President Donald Trump’s Muslim ban cannot stop grandparents and other relatives of United States citizens from entering the country, a judge said on Thursday.
The ruling by U.S. District Judge Derrick Watson in Honolulu also opens the door for more refugees and deals in a fresh courtroom defeat following a long back-and-forth over an executive order that has gone all the way up to the U.S. Supreme Court.
The state of Hawaii had asked Watson to narrowly interpret a Supreme Court ruling that revived parts of Trump’s March 6 executive order banning travelers from Iran, Libya, Somalia, Sudan, Syria and Yemen for 90 days, as well as refugees for 120 days.
The Supreme Court last month said the ban could take effect, but that anyone from the six countries with a “bona fide relationship” to a U.S. person or entity could not be barred.
The Trump administration then interpreted that opinion to allow spouses, parents, children, fiancs and siblings into the country, but barred grandparents and other family members, in a measure Trump called necessary to prevent attacks.
Watson harshly criticized the government’s definition of close family relations as “the antithesis of common sense” in a ruling that changes the way the ban can now be implemented.
“Common sense, for instance, dictates that close family members be defined to include grandparents. Indeed, grandparents are the epitome of close family members,” he wrote.
A Justice Department spokeswoman declined to comment.
Trump’s order is a pretext for illegal discrimination, Hawaii Attorney General Douglas Chin said in a statement.
“Family members have been separated and real people have suffered enough,” Chin said.
Chin had asked Watson for an injunction allowing grandparents and other family members to travel to the United States.
Following the filing of that injunction, 15 states and the District of Columbia also joined in the attempt to open up the ban to additional family members. Those states included California, Connecticut, Delaware, Illinois, Iowa, Maine, Maryland, Massachusetts, New Mexico, New York, Oregon, Rhode Island, Vermont, Virginia and Washington.
The states prepared a friend of the court brief, in which they stated: “The artificially narrow line drawn by the federal government will thus likely impair the ability of institutions in the states not only to recruit but also to retain individuals from the affected countries who do not wish to endure the hardship of disruption and separation from family members.”
Elaborating on the implications for potential job seekers and students from countries included in the ban, as well as for citizens currently in the U.S. who have foreign family members, the brief went on to say: “An ailing grandmother could not receive end-of-life care from her foreign granddaughter. A niece whose foreign aunt was like a mother to her could not bring that aunt to witness and celebrate her wedding. And an orphaned child would not be permitted to receive a visit from the uncle who took care of her financial and emotional needs after her father’s untimely death.”

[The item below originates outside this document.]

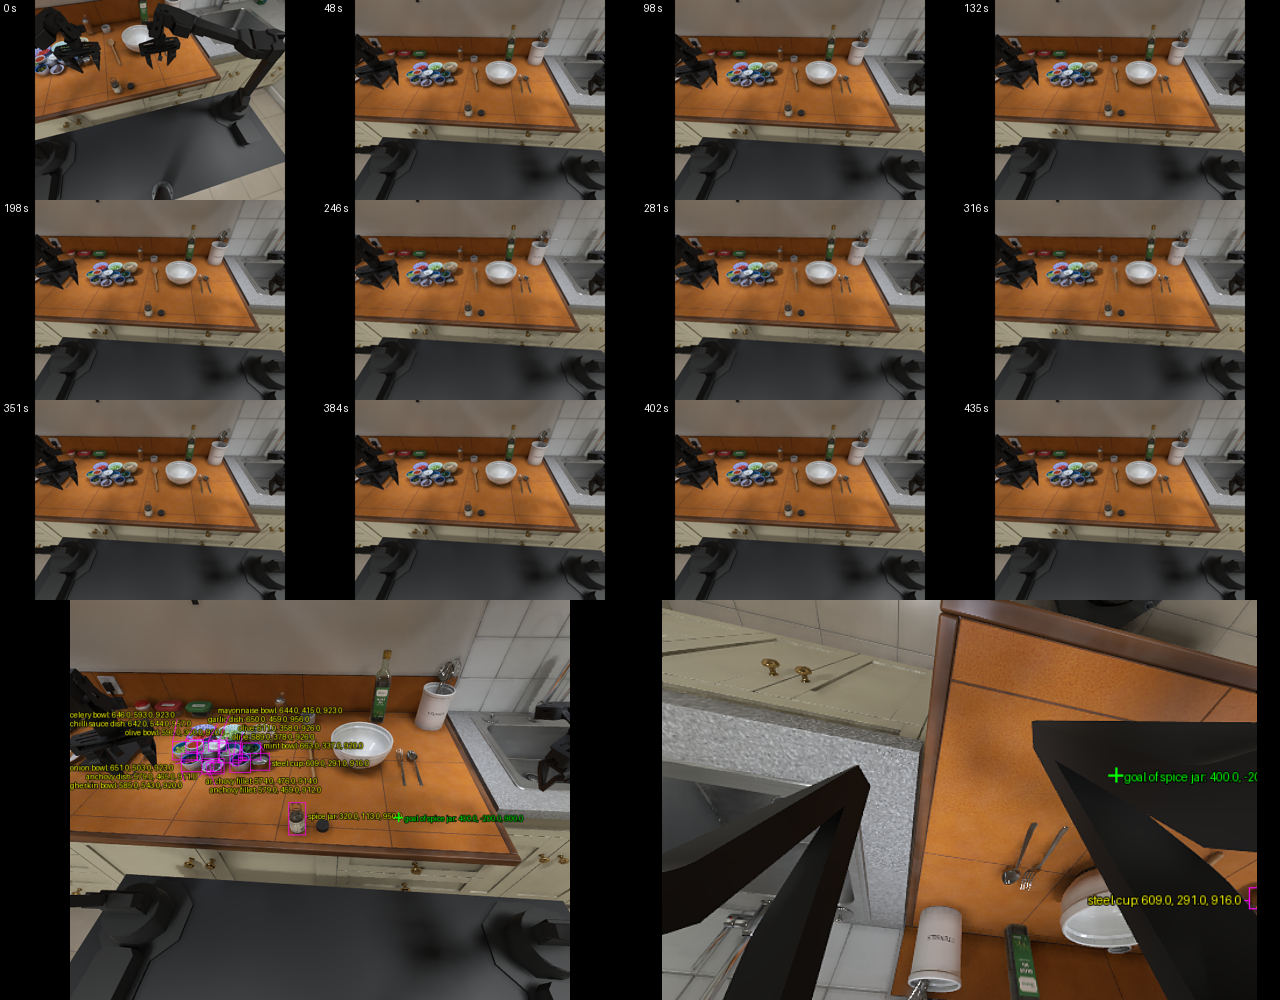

Hawaii and refugee groups also had argued that resettlement agencies have a “bona fide” relationship with the refugees they help, sometimes over the course of years.
The Justice Department said its rules were properly grounded in immigration law.
Watson said the assurance by a resettlement agency to provide basic services to a newly arrived refugee constitutes an adequate connection to the U.S. because it is a sufficiently formal and documented agreement that triggers responsibilities and compensation.
“‘Bona fide’ does not get any more ‘bona fide’ than that,” Watson said.
Melanie Nezer, vice president of global refugee advocacy group HIAS, said the ruling should mean that refugees can continue to be resettled in the United States, beyond a cap of 50,000 set by the executive order. That limit was reached this week.
“We are thrilled that thousands of people will be reunited with their family members,” said Becca Heller, director of the International Refugee Assistance Project.
More than 24,000 additional refugees should be allowed to travel to the U.S. under Watson’s order, she estimated.
Watson did not grant everything the state of Hawaii sought, however. He rejected a request to categorically exempt all Iraqis refugee applicants who believe they are at risk due to their work for the U.S. government since March 2003, such as interpreters and translators, for instance.
Watson also refused a blanket exemption for those eligible to apply to a refugee program aimed at protecting certain children at risk in El Salvador, Honduras and Guatemala.
The roll-out of the narrowed version of the ban was more subdued than in January, when Trump first signed a more expansive version of his order. That sparked protests and chaos at airports around the country and the world.
Reuters material contributed to this report.